EU-Arbeitszeitrichtlinie stärken statt schwächen – Arbeitszeitverkürzung jetzt!

Zu dem Versuch der konservativ-liberalen Mehrheit im Europaparlament, im Verbund mit einigen Regierungen sowie der EU-Beschäftigungskommissarin die EU-Arbeitszeitrichtlinie zu kippen, erklärt die PDS-Europaabgeordnete Dr. Sylvia-Yvonne Kaufmann:

Die fortgesetzten Angriffe auf die EU-Arbeitszeitrichtlinie sind unerträglich. Gerade erst hat der Europäische Gerichtshof jenen Mitgliedstaaten, die wie Deutschland gegen die Richtlinie verstoßen, klar die rote Karte gezeigt, und schon wird weiter gezündelt. Die Richtlinie soll so verändert werden, dass de facto nichts mehr von ihr übrigbleibt:

So umgeht Großbritannien die Richtlinie ganz ungeniert, indem die sogenannte „opt out“-Klausel missbräuchlich überstrapaziert wird. Die Richtlinie kann ausgesetzt werden, wenn mindestens ein Arbeitnehmer „freiwillig“ zustimmt. Die Folge: In Großbritannien sind die Fälle überlanger Arbeitszeit so drastisch gestiegen, dass die EU-Kommission bereits vor den gesundheitlichen Schäden für die Betroffenen warnt. Aber das sind nicht mehr als Krokodilstränen. Denn auch die Kommission ist an den Versuchen, die Arbeitszeitrichtlinie auszuhöhlen, beteiligt: Beschäftigungskommissarin Anna Diamantopoulo will es künftig den Mitgliedstaaten selbst überlassen, was sie als „Arbeitszeit“ definieren. Sollte sich dies durchsetzen, so ist die Richtlinie nicht mehr das Papier wert, auf der sie steht.

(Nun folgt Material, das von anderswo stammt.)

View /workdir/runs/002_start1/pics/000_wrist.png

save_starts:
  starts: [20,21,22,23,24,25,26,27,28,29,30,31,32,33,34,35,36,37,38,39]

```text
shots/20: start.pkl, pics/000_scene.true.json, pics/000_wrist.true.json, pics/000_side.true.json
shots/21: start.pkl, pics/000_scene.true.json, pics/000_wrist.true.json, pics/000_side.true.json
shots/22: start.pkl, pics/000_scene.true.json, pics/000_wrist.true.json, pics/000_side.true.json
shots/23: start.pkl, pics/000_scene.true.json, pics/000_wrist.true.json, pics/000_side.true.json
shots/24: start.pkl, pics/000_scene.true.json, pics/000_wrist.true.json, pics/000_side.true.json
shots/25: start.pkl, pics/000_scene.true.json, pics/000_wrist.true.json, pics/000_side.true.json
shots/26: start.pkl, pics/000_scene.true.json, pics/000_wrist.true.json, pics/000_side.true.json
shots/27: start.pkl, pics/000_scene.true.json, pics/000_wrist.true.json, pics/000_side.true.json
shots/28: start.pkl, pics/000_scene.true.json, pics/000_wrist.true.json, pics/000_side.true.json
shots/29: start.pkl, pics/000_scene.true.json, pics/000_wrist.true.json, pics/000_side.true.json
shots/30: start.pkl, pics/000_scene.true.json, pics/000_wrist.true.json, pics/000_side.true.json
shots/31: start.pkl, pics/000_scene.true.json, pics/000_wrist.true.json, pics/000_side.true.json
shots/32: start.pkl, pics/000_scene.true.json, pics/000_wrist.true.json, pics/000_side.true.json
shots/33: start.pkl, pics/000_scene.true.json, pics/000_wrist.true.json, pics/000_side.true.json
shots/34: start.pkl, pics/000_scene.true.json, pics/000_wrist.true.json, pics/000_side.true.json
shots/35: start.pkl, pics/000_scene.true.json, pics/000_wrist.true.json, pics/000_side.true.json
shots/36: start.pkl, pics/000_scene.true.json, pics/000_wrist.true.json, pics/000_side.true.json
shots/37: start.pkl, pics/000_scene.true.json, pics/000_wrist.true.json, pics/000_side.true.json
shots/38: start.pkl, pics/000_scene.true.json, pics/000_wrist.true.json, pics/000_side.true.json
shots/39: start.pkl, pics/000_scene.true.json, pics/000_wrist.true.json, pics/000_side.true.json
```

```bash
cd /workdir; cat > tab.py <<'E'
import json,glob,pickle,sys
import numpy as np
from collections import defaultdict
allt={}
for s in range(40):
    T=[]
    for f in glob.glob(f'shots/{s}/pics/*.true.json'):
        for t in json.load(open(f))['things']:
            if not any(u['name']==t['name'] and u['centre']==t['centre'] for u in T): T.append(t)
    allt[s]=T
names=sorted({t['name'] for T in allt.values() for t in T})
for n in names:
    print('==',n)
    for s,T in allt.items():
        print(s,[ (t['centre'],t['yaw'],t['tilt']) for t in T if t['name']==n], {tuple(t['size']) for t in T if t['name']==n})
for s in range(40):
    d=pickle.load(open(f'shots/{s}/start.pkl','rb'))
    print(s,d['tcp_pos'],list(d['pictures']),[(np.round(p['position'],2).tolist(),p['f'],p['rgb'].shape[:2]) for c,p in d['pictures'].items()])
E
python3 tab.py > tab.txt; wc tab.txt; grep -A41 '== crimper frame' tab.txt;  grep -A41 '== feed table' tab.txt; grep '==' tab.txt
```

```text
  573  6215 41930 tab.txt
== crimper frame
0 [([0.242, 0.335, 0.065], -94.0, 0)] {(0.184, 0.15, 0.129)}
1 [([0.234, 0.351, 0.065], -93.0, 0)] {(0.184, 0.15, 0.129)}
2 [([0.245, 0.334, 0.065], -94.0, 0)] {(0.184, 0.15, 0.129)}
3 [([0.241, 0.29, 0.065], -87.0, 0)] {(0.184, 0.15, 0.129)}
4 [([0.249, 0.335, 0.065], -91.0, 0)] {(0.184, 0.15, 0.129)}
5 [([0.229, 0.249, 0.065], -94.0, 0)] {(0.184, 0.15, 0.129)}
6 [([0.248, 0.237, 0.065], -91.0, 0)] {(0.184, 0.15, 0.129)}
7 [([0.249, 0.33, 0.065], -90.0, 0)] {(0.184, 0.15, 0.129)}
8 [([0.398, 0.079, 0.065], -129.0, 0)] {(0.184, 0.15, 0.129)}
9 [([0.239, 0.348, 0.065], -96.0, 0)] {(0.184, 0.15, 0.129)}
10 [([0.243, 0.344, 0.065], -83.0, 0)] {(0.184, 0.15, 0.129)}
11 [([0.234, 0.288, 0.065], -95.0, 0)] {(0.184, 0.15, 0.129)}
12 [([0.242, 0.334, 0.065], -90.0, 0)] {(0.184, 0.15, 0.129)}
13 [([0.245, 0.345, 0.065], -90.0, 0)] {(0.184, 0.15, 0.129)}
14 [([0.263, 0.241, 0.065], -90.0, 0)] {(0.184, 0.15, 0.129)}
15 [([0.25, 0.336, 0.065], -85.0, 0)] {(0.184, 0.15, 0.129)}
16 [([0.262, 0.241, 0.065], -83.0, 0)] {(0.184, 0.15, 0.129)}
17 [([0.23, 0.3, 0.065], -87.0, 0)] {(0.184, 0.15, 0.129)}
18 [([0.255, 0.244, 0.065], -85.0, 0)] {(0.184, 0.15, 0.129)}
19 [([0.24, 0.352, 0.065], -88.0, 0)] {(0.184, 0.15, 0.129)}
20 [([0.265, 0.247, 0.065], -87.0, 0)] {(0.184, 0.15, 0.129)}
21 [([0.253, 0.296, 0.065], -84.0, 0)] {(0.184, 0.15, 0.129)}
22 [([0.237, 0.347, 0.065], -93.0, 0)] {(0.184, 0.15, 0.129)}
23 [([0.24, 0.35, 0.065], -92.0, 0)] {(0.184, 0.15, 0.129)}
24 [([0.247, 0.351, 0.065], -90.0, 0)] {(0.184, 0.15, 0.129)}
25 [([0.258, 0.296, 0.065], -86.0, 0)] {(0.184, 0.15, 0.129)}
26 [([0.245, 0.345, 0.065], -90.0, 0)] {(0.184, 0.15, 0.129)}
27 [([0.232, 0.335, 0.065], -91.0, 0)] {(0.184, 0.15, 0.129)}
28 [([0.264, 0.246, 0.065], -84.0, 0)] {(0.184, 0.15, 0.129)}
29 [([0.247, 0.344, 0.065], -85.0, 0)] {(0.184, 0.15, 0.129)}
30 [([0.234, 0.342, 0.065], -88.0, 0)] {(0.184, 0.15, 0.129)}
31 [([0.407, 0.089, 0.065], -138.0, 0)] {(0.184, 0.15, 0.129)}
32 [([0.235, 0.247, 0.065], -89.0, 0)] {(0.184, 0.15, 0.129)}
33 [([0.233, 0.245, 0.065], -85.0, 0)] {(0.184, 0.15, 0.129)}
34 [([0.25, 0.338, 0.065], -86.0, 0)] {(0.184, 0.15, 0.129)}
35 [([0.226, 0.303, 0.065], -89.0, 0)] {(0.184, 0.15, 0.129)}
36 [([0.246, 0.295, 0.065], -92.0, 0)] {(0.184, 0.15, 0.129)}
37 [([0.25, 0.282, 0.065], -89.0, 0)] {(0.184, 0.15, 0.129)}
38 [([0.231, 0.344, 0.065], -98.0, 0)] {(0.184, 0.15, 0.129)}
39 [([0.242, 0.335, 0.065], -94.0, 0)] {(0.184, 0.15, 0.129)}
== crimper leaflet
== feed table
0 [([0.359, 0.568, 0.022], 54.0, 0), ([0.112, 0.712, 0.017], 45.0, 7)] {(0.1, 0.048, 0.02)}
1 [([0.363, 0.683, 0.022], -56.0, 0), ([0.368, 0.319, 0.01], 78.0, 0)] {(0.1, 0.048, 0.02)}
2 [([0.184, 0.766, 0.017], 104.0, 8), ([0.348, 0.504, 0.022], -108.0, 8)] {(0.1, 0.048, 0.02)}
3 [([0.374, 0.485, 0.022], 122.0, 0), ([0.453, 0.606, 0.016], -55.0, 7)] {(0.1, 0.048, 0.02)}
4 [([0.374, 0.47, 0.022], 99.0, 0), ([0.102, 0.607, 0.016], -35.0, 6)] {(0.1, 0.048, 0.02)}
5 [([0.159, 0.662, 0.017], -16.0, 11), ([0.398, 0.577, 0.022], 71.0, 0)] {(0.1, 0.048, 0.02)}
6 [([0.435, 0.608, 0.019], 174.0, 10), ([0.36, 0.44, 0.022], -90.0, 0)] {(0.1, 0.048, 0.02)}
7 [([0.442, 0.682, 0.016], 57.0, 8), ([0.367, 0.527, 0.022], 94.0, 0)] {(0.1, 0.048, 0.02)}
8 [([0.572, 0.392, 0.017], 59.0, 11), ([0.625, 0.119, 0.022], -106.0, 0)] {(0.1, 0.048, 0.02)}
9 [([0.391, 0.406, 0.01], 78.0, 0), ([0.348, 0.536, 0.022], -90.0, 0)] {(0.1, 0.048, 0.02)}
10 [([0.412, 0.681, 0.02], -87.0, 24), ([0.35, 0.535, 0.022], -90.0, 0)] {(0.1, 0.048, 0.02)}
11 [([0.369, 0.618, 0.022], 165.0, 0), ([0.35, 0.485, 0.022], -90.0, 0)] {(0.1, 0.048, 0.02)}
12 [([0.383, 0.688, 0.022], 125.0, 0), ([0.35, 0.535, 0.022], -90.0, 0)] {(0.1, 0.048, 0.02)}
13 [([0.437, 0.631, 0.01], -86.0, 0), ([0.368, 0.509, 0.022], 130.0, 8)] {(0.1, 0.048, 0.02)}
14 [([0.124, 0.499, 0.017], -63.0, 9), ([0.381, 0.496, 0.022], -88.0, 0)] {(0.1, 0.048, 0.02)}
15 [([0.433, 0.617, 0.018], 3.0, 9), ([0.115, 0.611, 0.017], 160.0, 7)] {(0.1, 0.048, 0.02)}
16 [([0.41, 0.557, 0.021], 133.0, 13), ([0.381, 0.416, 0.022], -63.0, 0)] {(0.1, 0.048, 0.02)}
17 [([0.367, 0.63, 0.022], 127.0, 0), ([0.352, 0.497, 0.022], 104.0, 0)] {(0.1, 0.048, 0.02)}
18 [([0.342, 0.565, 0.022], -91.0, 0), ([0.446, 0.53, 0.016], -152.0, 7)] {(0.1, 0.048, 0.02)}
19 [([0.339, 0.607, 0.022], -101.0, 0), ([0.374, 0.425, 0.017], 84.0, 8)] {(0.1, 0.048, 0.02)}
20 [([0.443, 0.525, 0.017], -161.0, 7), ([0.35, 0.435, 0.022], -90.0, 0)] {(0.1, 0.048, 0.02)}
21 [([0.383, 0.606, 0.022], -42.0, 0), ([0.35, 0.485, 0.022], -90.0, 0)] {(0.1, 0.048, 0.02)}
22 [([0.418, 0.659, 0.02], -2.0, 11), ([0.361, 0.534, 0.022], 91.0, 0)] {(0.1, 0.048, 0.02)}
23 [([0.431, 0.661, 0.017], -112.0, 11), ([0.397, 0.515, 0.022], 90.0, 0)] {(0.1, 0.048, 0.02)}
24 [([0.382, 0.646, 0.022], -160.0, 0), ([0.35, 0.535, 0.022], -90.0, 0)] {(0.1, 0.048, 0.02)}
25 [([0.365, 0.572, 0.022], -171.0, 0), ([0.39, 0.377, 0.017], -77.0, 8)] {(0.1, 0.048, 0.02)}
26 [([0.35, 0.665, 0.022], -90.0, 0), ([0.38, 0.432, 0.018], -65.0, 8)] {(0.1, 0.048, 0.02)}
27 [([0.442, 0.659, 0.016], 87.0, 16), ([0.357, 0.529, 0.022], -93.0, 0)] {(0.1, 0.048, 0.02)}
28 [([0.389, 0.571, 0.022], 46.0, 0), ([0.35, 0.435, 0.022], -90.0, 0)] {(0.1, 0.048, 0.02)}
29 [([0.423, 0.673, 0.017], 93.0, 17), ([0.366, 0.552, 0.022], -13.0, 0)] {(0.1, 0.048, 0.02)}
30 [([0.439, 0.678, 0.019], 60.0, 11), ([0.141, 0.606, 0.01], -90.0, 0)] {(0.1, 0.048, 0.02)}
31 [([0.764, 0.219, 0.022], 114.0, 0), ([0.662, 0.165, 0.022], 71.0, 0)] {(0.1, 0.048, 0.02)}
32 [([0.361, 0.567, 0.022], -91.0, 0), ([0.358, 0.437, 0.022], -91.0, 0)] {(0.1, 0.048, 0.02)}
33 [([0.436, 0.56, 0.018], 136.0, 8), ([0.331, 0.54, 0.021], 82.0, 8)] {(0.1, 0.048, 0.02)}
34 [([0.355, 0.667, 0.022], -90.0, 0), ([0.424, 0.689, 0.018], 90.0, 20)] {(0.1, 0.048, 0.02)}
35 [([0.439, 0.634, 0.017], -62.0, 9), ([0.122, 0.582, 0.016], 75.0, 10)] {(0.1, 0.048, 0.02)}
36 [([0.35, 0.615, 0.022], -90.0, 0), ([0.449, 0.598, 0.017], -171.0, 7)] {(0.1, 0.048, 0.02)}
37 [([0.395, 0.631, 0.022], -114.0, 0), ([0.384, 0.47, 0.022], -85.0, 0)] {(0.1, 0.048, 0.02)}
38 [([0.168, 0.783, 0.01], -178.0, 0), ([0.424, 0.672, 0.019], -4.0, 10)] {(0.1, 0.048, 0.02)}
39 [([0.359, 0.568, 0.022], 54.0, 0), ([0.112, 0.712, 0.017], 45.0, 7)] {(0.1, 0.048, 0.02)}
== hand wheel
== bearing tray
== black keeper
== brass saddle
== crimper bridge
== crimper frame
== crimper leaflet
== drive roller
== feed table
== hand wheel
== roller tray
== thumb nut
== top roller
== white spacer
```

Dazu kommt jetzt auch noch der massive Vorstoß von Konservativen und Liberalen im Europaparlament, eine überlange Arbeitszeit zum „Recht“ der Arbeitnehmer erklären zu wollen. In letzter Konsequenz läuft dies auf nichts anderes hinaus, als darauf, alle mühsam erkämpften Arbeitszeitbeschränkungen der letzten 150 Jahre in Europa zu kippen. Arbeiten wie zu Urgroßvaterszeiten, bis zu 12 Stunden am Tag – so sähe dann die Zukunft der europäischen Arbeitswelt aus.

Diesen Weg zurück in die Vergangenheit darf es nicht geben. Tagelanger unbezahlter Bereitschaftsdienst in Krankenhäusern und anderswo sind ein unhaltbarer Zustand. Die EU-Kommission sollte stattdessen einen Vorschlag zur Revision der Richtlinie vorlegen, der die vorhandenen Schlupflöcher abschafft, dazu die EuGH-Urteile verbindlich umsetzt und die maximale Wochenarbeitszeit erheblich absenkt. Arbeitszeitverkürzung kann mehr Beschäftigung schaffen, eine Verlängerung der Arbeitszeit hingegen nicht.